Figure 7. Prediction model of functional and intensity analysis of key microorganisms in the rhizosphere soil of C. sinensis with the combined application of chemical and organic fertilizer. Note: HCF, HTC, HHOC, HTO, and HOF represent chemical fertilizer treatment, 2/3 chemical fertilizer + 1/3 organic fertilizer treatment, 1/2 chemical fertilizer + 1/2 organic fertilizer treatment, 1/3 chemical fertilizer + 2/3 organic fertilizer treatment, and organic fertilizer treatment, respectively. (A) Functional enrichment and intensity analysis of key bacteria. (B) Functional enrichment and intensity analysis of key fungi.
Figure 8. Microbial sources and correlation analysis of the prediction model of key functions under the combined application of chemical and organic fertilizers.

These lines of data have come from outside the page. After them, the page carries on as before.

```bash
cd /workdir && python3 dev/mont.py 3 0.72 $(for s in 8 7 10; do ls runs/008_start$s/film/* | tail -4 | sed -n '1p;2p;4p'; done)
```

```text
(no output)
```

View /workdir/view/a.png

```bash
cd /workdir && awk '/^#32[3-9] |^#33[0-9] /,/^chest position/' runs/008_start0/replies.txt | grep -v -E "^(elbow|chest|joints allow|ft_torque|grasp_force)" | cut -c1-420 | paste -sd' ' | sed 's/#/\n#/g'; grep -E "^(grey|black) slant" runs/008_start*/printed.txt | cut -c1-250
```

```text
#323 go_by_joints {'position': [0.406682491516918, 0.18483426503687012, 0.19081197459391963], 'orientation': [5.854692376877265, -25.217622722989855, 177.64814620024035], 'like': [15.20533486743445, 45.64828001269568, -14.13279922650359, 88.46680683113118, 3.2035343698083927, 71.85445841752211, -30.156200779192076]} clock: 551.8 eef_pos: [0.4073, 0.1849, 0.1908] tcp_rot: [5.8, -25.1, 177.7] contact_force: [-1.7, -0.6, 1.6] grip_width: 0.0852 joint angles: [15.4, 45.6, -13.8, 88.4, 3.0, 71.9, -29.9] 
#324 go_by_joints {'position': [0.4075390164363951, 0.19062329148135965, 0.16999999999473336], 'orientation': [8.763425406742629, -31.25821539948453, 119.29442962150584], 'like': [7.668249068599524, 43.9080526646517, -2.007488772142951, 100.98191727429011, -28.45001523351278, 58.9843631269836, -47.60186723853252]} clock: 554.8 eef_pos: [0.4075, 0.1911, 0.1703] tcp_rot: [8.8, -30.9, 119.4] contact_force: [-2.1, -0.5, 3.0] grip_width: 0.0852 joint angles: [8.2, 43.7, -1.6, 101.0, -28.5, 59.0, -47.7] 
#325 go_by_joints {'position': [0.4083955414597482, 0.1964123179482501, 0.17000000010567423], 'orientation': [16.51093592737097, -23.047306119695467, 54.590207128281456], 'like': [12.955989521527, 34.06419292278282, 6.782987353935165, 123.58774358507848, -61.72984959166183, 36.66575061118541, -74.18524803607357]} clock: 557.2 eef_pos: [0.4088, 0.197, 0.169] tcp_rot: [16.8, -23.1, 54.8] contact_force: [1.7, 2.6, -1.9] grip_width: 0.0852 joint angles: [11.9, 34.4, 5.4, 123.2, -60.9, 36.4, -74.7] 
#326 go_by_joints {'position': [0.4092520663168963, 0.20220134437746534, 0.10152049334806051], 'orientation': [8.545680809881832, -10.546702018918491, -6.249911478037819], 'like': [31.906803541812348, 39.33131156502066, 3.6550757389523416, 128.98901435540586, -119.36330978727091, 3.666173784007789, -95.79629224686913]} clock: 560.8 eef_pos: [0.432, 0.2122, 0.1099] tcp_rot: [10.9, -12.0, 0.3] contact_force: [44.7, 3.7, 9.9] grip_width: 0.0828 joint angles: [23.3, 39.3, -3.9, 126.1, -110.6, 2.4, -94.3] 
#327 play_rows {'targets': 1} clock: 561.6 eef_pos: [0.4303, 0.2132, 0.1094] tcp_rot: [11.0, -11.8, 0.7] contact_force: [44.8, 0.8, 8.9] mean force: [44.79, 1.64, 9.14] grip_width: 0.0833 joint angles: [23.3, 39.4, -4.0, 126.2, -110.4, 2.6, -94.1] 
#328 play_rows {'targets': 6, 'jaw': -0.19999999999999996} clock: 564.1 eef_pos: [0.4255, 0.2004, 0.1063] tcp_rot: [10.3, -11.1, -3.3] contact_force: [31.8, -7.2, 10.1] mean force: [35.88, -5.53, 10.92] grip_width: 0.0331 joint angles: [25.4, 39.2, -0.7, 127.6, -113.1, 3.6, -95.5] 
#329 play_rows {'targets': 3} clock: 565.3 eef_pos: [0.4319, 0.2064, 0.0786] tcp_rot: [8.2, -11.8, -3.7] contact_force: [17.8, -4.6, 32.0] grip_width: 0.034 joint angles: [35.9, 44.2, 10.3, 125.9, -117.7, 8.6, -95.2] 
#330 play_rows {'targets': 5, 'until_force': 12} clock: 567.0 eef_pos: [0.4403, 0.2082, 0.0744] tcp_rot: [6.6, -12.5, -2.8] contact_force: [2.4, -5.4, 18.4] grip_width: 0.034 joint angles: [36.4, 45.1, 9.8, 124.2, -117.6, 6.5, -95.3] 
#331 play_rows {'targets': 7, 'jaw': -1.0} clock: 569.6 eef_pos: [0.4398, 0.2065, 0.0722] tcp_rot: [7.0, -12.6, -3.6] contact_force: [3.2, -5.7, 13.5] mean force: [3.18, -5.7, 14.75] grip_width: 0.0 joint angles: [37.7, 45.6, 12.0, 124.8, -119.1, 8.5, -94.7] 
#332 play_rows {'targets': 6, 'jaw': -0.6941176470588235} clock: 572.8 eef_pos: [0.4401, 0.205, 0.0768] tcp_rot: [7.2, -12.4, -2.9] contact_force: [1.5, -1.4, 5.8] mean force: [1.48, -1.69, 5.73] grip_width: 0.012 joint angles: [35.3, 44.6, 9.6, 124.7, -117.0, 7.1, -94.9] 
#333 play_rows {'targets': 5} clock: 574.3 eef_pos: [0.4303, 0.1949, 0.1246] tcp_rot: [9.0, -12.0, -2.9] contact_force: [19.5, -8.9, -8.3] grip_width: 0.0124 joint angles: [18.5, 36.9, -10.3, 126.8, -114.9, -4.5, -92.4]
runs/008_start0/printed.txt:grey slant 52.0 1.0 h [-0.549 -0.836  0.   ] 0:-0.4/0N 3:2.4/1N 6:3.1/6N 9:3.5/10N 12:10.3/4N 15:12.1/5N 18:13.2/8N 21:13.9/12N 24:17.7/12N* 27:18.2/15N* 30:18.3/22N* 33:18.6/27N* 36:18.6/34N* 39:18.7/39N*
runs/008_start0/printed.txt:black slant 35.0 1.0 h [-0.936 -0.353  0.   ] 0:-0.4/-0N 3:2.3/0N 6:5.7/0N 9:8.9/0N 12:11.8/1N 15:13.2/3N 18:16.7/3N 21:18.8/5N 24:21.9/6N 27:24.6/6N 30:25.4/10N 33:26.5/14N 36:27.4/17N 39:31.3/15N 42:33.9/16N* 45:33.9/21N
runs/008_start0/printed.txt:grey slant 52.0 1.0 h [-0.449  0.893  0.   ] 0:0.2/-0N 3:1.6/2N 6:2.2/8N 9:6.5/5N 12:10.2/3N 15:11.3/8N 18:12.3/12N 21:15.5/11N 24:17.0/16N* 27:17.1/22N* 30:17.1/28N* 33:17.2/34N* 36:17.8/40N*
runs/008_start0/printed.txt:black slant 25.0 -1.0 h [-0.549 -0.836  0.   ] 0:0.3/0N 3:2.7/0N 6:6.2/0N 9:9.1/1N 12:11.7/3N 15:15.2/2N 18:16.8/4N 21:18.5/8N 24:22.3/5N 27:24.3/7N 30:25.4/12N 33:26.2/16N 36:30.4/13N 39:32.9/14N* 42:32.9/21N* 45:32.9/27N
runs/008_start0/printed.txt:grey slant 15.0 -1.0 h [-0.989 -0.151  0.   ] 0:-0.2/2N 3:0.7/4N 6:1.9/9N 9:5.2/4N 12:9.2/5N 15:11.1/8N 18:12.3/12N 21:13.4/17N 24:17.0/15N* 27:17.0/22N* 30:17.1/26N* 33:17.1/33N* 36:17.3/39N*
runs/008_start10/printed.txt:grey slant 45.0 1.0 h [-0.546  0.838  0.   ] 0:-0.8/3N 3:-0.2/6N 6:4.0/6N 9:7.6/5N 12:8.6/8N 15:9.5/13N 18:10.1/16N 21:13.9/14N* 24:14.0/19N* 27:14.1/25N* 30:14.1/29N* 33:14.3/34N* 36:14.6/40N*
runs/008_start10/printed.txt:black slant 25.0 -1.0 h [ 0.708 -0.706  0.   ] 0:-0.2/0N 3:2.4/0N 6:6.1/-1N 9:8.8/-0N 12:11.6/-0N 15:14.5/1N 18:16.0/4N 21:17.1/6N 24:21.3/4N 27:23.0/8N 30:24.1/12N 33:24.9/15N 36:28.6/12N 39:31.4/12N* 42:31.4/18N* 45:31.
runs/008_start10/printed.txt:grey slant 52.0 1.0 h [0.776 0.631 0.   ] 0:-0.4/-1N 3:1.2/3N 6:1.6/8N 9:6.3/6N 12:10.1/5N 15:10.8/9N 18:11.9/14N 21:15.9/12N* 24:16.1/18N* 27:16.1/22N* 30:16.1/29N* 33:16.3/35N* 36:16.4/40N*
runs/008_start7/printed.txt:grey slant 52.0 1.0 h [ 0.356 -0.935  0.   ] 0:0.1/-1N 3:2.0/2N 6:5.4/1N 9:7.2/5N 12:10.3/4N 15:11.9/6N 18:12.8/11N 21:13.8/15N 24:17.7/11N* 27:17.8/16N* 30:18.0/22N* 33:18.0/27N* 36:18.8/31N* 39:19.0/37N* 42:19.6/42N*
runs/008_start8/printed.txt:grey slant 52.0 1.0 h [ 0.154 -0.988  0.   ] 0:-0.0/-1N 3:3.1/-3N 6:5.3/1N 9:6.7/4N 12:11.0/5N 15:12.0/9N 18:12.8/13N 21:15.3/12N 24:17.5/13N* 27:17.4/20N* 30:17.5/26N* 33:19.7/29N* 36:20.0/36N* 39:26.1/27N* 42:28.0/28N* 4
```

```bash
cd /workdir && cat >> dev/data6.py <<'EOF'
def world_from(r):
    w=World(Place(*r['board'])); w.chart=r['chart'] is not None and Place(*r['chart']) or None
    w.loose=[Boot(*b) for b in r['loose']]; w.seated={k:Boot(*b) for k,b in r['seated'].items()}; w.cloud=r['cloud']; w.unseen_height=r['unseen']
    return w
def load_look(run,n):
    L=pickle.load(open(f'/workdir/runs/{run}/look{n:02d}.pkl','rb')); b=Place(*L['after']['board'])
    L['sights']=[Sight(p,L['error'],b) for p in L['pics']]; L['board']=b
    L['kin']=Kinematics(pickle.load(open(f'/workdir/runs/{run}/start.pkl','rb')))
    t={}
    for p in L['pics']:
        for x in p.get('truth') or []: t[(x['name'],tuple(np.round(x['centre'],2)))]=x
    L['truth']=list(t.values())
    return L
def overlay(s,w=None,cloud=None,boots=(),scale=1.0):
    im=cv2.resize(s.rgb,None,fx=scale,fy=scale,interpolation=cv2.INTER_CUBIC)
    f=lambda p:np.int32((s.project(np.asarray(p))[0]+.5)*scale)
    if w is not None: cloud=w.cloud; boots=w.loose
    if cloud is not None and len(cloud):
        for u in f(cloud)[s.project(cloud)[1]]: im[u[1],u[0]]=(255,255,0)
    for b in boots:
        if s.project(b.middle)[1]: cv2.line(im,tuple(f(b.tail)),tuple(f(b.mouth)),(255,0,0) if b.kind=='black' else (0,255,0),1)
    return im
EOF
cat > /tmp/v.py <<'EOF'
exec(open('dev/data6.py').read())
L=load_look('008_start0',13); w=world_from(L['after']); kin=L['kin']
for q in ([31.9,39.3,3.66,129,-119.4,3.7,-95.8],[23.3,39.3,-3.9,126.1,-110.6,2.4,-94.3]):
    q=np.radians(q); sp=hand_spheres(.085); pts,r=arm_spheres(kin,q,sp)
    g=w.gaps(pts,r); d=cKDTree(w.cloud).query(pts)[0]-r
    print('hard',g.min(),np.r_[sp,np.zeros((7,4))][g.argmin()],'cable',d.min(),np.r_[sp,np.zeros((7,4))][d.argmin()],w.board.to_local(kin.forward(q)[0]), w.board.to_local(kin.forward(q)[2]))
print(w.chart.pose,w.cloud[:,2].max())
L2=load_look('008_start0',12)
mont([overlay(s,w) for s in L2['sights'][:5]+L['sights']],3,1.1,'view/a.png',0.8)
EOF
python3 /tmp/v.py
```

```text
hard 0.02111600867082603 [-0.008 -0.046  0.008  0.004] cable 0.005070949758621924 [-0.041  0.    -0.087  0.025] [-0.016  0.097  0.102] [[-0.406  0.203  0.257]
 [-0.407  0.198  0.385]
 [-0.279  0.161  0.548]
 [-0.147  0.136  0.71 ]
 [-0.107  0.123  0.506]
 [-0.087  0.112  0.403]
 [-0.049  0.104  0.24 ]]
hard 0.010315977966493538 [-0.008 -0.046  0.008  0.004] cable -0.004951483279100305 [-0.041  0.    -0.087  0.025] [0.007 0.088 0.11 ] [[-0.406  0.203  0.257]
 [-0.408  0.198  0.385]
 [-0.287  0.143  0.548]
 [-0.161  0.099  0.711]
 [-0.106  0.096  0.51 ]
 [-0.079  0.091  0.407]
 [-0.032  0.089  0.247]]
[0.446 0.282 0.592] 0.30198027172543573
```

Note: HCF, HTC, HHOC, HTO, and HOF represent chemical fertilizer treatment, 2/3 chemical fertilizer + 1/3 organic fertilizer treatment, 1/2 chemical fertilizer + 1/2 organic fertilizer treatment, 1/3 chemical fertilizer + 2/3 organic fertilizer treatment, and organic fertilizer treatment, respectively. (A) Analysis of microbial sources and their quantitative trends for key bacterial functions. (B) Correlation network analysis between key bacterial functions and microbial quantity. (C) Analysis of microbial sources and their quantitative trends for key fungal functions. (D) Correlation network analysis between key fungal functions and microbial quantity.
Additionally, the two functions significantly enriched by the key fungi primarily originated from seven genera, i.e., Boletus, Purpureocillium, Ceratobasidium, Plectosphaerella, Phyllactinia, Stemphylium, and Xylogone (Figure 8C). Correlation network analysis revealed (Figure 8D) that, except for the genera Stemphylium, Xylogone, and Phyllactinia, the remaining four fungal genera showed significant associations with either fungal parasite or plant pathogen functions. Ceratobasidium and Plectosphaerella are reported as typical plant pathogens that invade plant roots and hinder nutrient uptake and utilization [35,36]. Boletus is an ectomycorrhizal fungus that survives saprophytically or parasitically under high nutrient concentrations [37]. Purpureocillium is a probiotic that reduces plant pest and disease infection rates while promoting plant growth [38]. This study found that Ceratobasidium, Plectosphaerella, and Boletus were most abundant under HCF treatment, least abundant under HOF treatment, and intermediate under organic fertilizer and chemical fertilizer co-application. Conversely, Purpureocillium was most abundant under HHOC treatment. These results indicate that sole chemical fertilizer application tends to cause substantial accumulation of soil-borne pathogenic fungi, increasing C. sinensis susceptibility to disease and hindering growth. Sole organic fertilizer application improves soil structure and reduces pathogenic fungal populations. Combined application of organic and chemical fertilizers ensures adequate nutrient supply while mitigating the negative effects of chemical fertilizers. Therefore, rational fertilizer combination represents a crucial technical pathway for achieving sustainable C. sinensis plantation development.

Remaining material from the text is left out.